Conspiratopia was my second “real” (non-AI assisted) book, a novella of around 21K words, give or take. Being a quarter of the size, and much more light-hearted subject matter than The Lost Direction, it was much easier and faster to write. I think I was able to put that book out in about six weeks from start to finish, maybe a little longer. (There’s also a pocket size print version – I’m obsessed with pocket size books.)

It’s a utopian satire; I got into the topic of utopias and their fictional historical examples as a result of writing The Lost Direction & The Quatria Conspiracy, since they deal so much with a fabled lost land. I had a really fun period where I read probably a dozen of the classic utopias, and then out popped this book as my response to that total immersion period. (One of my favorite finds was a book I’d never heard anyone mention, Ecotopia, that was pretty amazing as a utopia vision, despite some pretty cringey plot points. Apparently that book even influenced the founding of the original Green Party.)

The book deals heavily with themes of conspiracies, yes, but also cryptocurrency, spam, fraud, manipulation, and of course, AI. It’s a comedy but also sort of serious. It has a fairly conventional story, if a somewhat ambiguous ending.

It did pretty well on Goodreads, thanks to an aggressive outside the box promotional campaign I did for it. I did a TON of NFT airdrops around the book and got a little press for doing books as NFTs. But the bottom really dropped out of that market, and I don’t care anymore about the underlying technology. I don’t think it’s demonstrated enough long term values to readers or sellers to warrant my further involvement.

The other strand that forms the genesis of this book was my heavy experimentation using a web service called Synthesia (and another called Deepword), to make off-the-shelf low quality “cheapfakes” using the themes from my previous books. While kicking the tires of Synthesia, I found this one character I really liked, who is dressed like a construction worker or a crossing guard or something, and made a lot of vids of him as “super smart conspiracy guy” talking about his life and interests in conspiracies, especially related to Quatria.

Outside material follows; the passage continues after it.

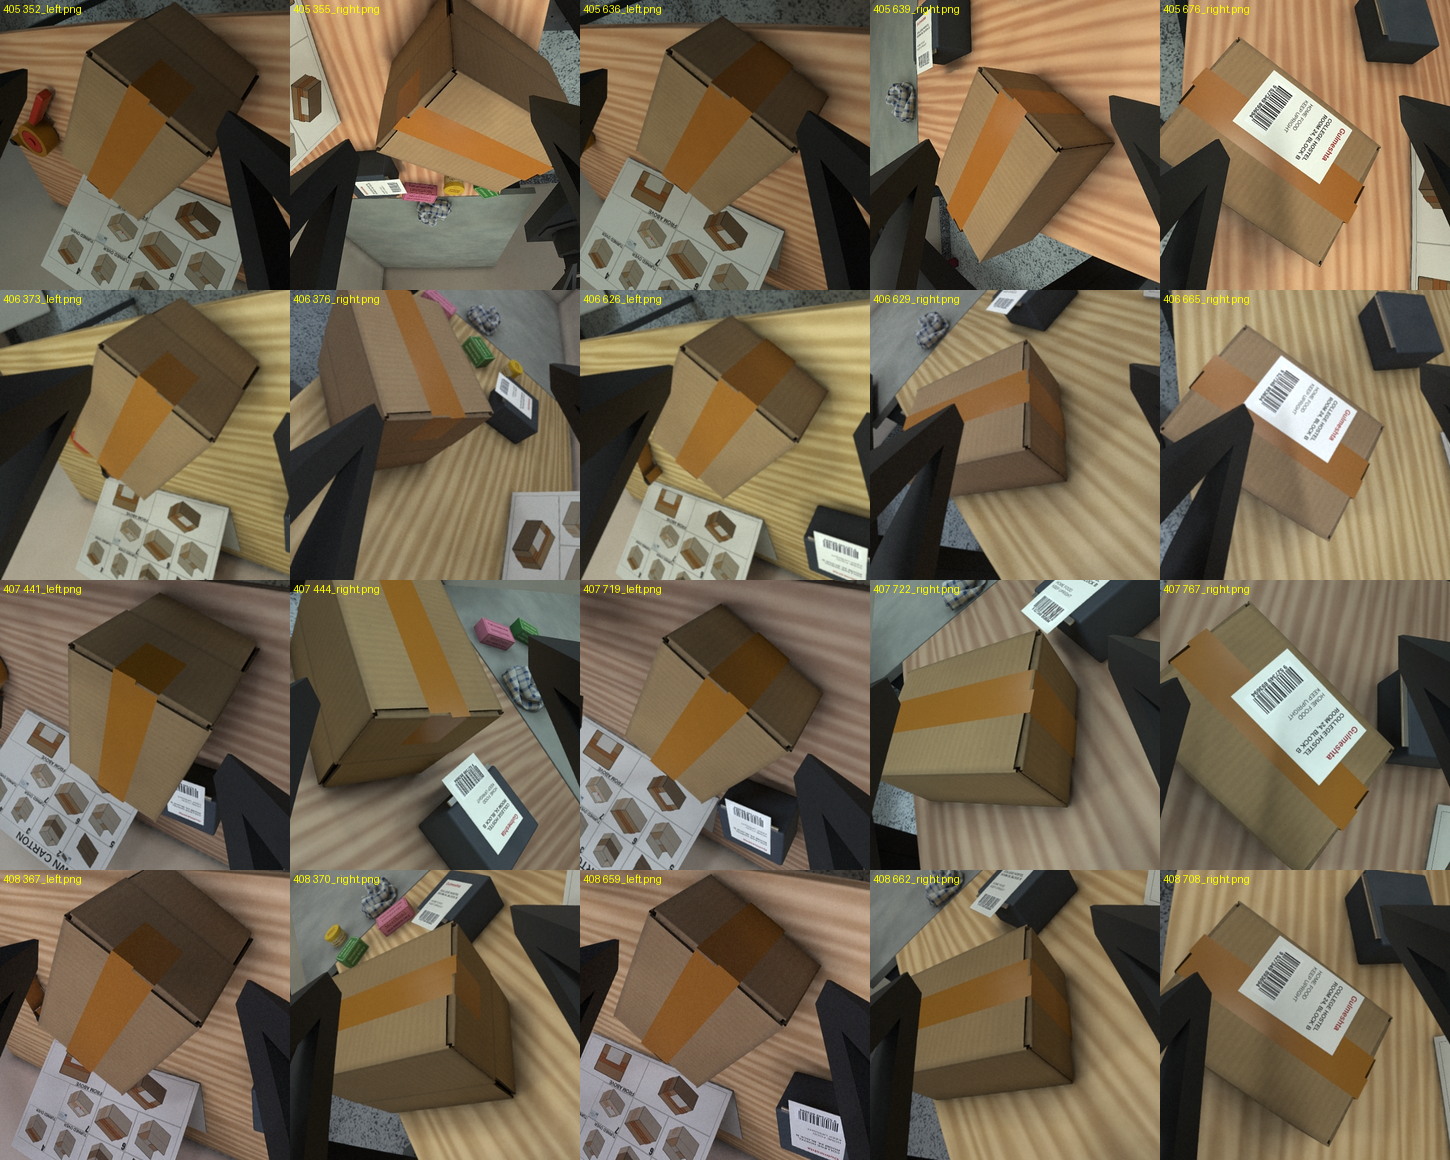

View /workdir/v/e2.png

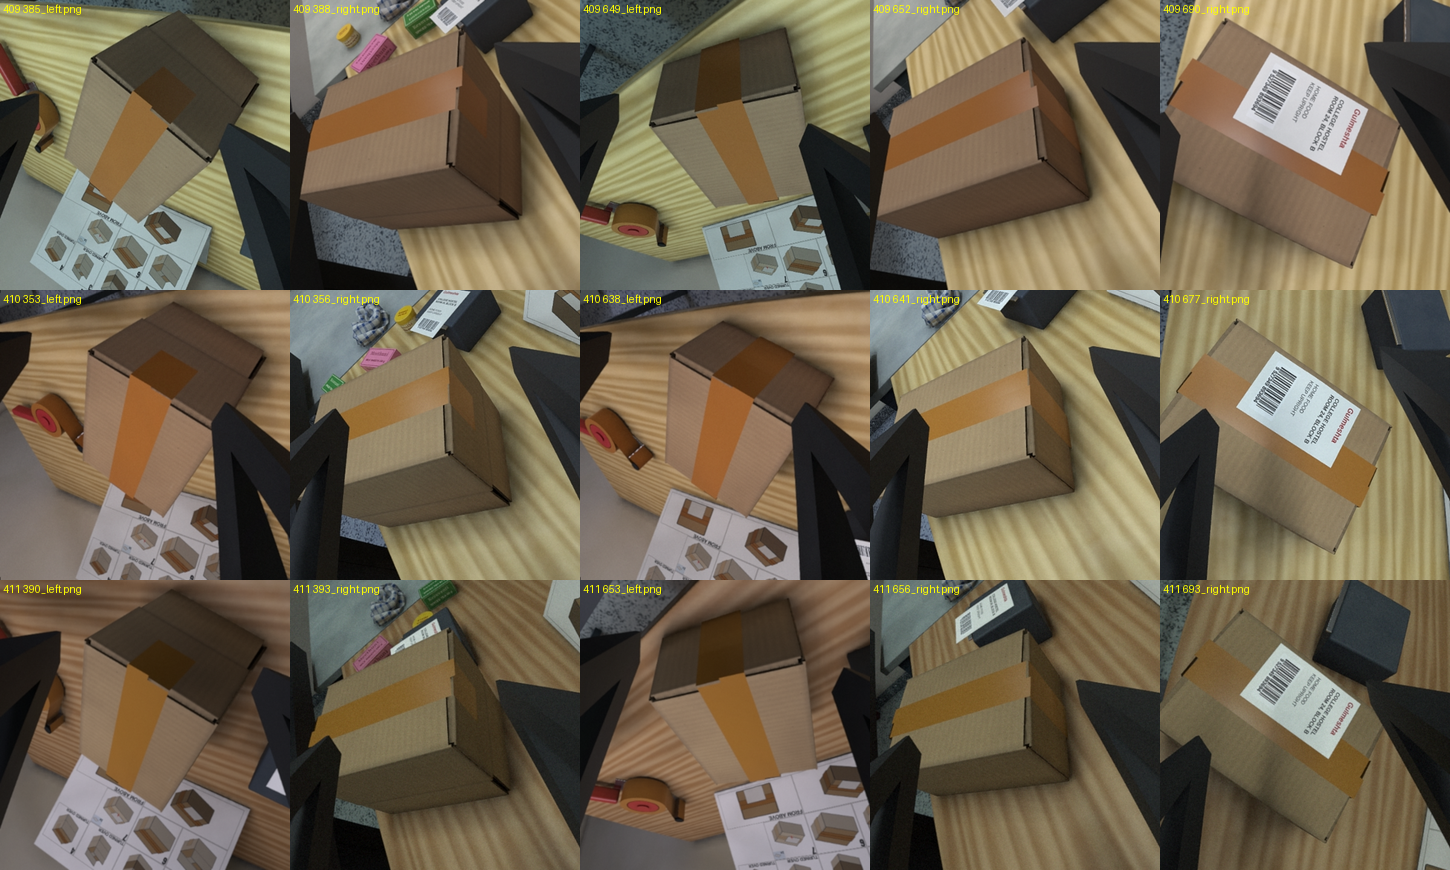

His storyline ended going pretty deep, and is all documented through these little video vignettes made for something like 25 cents each, or so (I forget – has been a while now). Here’s another page collecting some more:

Eventually, we find out he likes Bob Marley & Pink Floyd, works at Walmart, got hoodwinked into a prepper supplies MLM scam, and much more.

Conspiratopia picks up where these videos leave off, and sets conspiracy dude adrift in a world, chronologically speaking, which precedes the hard AI takeover that is featured in many of the AI lore books.

I also did a bunch of cheapfakes using videoclips off YouTube, via a site called Deepword. Here’s the first of three sets:

I like those kinds of videos partly because of the crappy looking quality of them, and the weird misaligned AI text to speech voices. I don’t believe anybody is fooled by them, and like that they look sort of like desperate and wrong.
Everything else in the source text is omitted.